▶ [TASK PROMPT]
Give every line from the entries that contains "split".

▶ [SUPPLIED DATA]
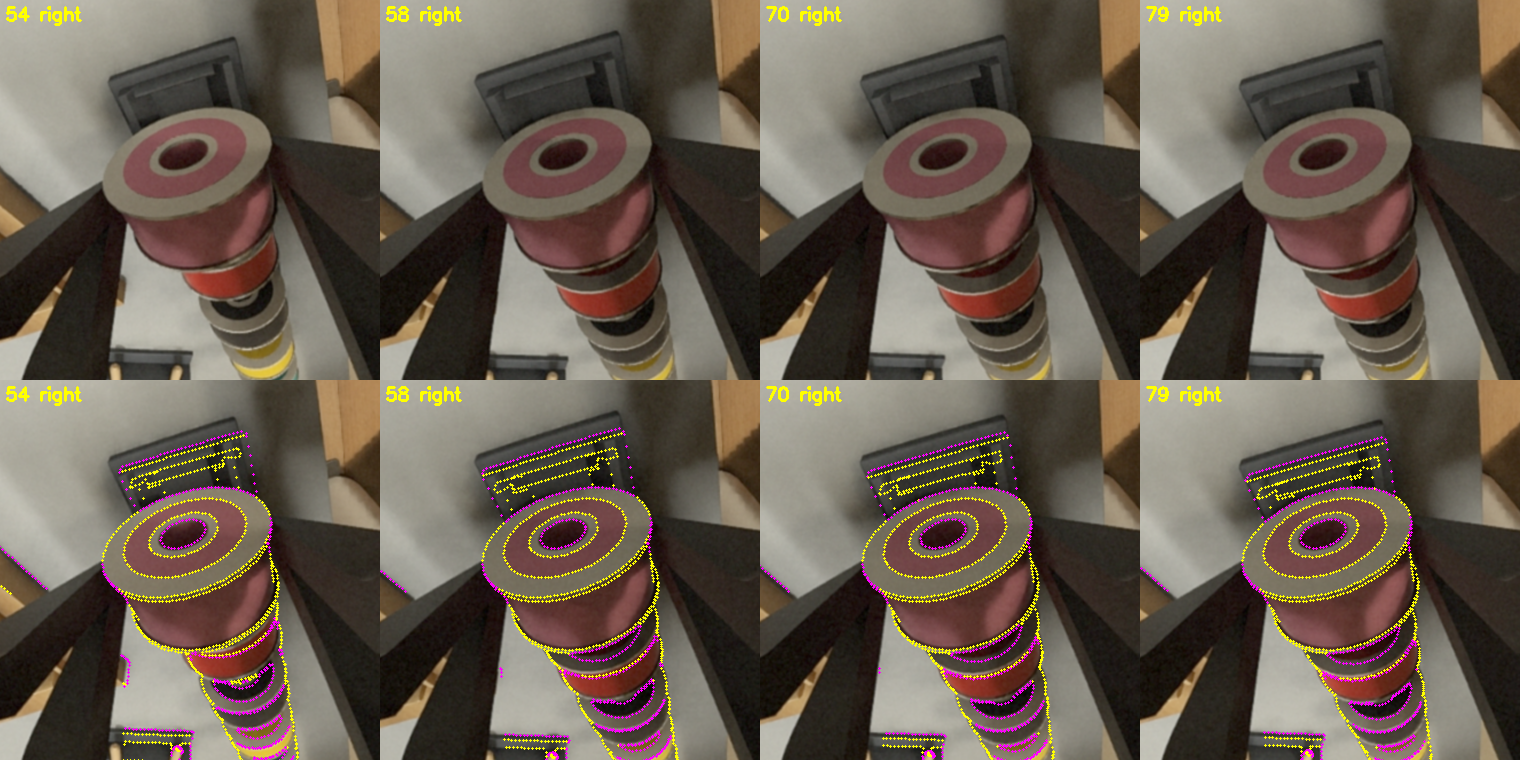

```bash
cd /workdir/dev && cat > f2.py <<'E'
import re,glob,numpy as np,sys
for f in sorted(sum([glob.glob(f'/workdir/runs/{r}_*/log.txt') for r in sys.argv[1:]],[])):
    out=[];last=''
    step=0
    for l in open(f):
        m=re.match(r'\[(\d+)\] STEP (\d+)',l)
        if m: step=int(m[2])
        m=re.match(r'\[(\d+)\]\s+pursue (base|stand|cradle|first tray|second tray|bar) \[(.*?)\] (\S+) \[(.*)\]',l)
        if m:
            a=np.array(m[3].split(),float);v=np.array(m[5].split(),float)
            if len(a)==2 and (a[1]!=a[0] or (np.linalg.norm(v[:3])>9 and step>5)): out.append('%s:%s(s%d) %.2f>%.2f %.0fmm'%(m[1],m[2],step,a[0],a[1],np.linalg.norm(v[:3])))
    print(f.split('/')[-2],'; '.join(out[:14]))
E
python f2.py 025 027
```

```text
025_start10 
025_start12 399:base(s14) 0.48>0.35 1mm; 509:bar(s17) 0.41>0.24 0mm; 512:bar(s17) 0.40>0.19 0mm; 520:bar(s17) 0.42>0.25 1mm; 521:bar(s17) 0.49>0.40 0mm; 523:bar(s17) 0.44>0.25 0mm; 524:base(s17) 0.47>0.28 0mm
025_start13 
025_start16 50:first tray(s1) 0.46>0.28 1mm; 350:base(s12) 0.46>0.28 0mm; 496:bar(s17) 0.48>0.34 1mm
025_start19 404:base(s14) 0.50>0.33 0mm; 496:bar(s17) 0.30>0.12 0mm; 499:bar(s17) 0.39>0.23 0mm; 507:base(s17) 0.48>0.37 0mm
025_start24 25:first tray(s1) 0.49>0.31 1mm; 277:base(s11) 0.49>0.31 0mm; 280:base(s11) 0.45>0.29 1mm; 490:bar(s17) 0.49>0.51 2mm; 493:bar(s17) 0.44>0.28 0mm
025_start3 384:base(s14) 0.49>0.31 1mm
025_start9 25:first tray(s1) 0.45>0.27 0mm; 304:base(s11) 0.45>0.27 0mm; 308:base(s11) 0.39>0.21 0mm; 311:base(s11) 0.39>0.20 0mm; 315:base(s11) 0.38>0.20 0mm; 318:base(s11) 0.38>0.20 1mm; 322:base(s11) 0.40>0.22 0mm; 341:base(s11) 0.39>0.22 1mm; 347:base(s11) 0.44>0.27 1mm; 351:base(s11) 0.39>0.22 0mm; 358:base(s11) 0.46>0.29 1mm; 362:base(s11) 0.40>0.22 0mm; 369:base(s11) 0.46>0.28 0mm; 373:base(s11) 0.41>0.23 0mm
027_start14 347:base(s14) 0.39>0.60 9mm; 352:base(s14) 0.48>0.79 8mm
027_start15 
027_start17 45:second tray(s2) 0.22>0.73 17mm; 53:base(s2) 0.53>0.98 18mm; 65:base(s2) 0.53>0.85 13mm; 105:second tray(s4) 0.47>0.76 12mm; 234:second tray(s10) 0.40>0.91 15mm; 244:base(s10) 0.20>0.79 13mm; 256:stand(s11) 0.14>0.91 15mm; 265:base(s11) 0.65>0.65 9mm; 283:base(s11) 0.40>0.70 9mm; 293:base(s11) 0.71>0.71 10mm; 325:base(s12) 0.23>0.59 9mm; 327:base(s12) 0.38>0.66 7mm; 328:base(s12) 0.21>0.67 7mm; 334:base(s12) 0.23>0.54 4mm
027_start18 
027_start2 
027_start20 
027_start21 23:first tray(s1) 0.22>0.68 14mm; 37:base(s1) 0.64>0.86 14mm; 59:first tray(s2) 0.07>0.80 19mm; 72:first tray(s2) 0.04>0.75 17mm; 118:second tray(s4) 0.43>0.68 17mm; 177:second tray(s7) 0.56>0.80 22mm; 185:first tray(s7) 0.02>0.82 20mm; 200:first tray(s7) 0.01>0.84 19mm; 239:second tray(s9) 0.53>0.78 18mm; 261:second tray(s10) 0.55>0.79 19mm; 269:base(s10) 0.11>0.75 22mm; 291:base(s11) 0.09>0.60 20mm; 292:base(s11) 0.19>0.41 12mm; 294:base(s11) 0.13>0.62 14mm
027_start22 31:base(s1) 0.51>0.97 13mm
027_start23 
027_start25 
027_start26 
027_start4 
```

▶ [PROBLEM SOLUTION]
            a=np.array(m[3].split(),float);v=np.array(m[5].split(),float)
    print(f.split('/')[-2],'; '.join(out[:14]))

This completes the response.